オンラインで朝の会 伊勢市の小学校 貸与のタブレット端末活用 三重

【画面越しに会話する6年2組の児童と山下教諭=伊勢市久世戸町の修道小学校で】

【伊勢】新型コロナウイルス感染拡大に伴う臨時休校中の三重県伊勢市の小学校が、自宅にいる児童と学校をオンラインでつなぐ「朝の会」に取り組んだ。市立小学校全23校の6年生に1人1台貸与されているタブレット端末を活用し、今週から各校で始まった試み。15日は同市久世戸町の修道小で、6年生約55人が、画面越しの担任教員やクラスメートに元気な姿を見せた。

ウェブ会議システム「ZOOM(ズーム)」を使った朝の会。午前9時、6年2組の教室では、担任の山下万弥教諭(29)が、大型モニターに映し出された児童らに向かい出欠を確認。学校再開の見通しが発表されたことを知らせ、登校時の持ち物や予定を伝えると、児童たちはメモを取った。
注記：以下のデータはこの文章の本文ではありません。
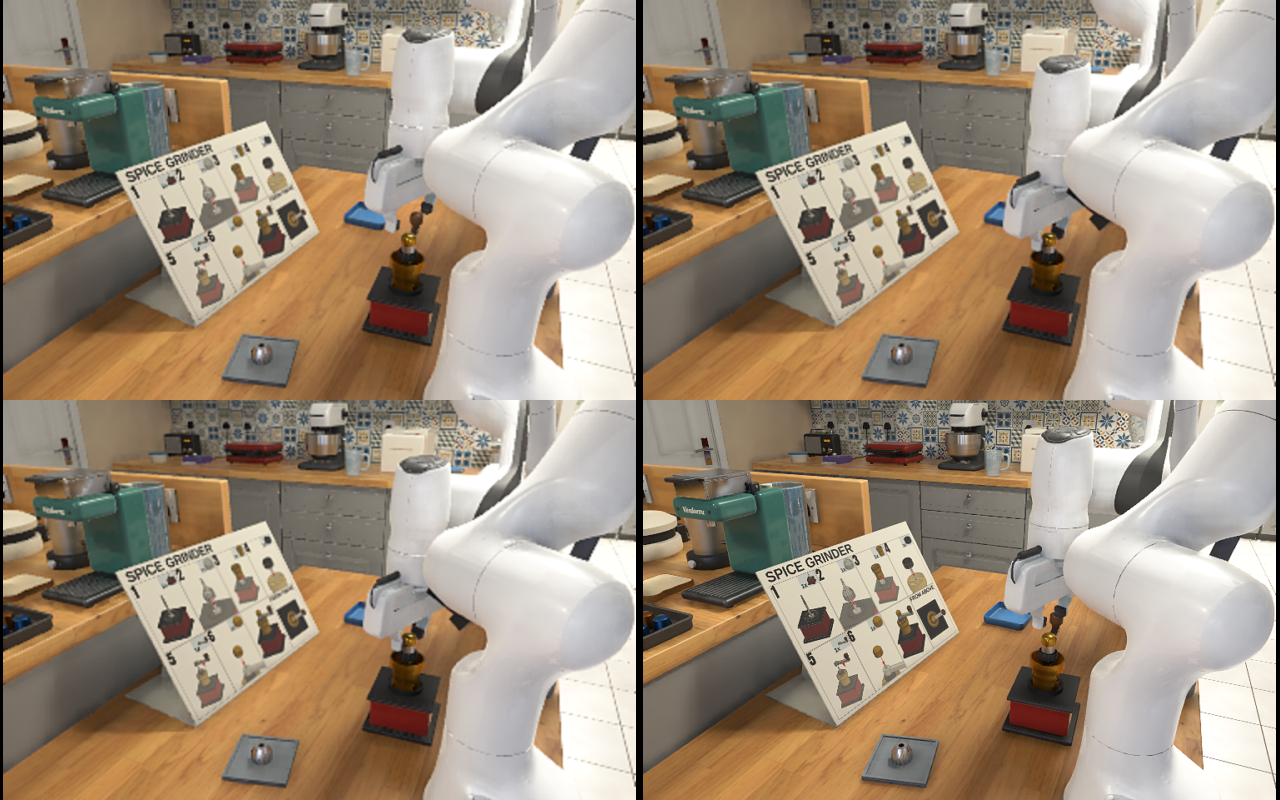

市は昨年、今の小学6年生約千人に1台ずつ、携帯電話回線のLTE回線を使ったタブレット端末を導入。各校で授業中の調べ学習や家庭学習用のドリルなどに活用してきたが、今回の休校長期化を受け、双方向で対話する朝の会を初めて試みた。県内の市立小学校では、珍しい取り組みという。

修道小での実施は、13日に続く2回目。児童らは慣れた様子で、休校中に取り組んだことなどを発表しあった。山下教諭は「学びにも情報機器の活用が当たり前になってくる時代、子どもたちのいい経験になった。学校の雰囲気を感じることで、休校中の不安も少し解消されたと思う」と話していた。

学校再開後、当面は分散登校になる予定で、オンライン朝の会も並行して続けるという。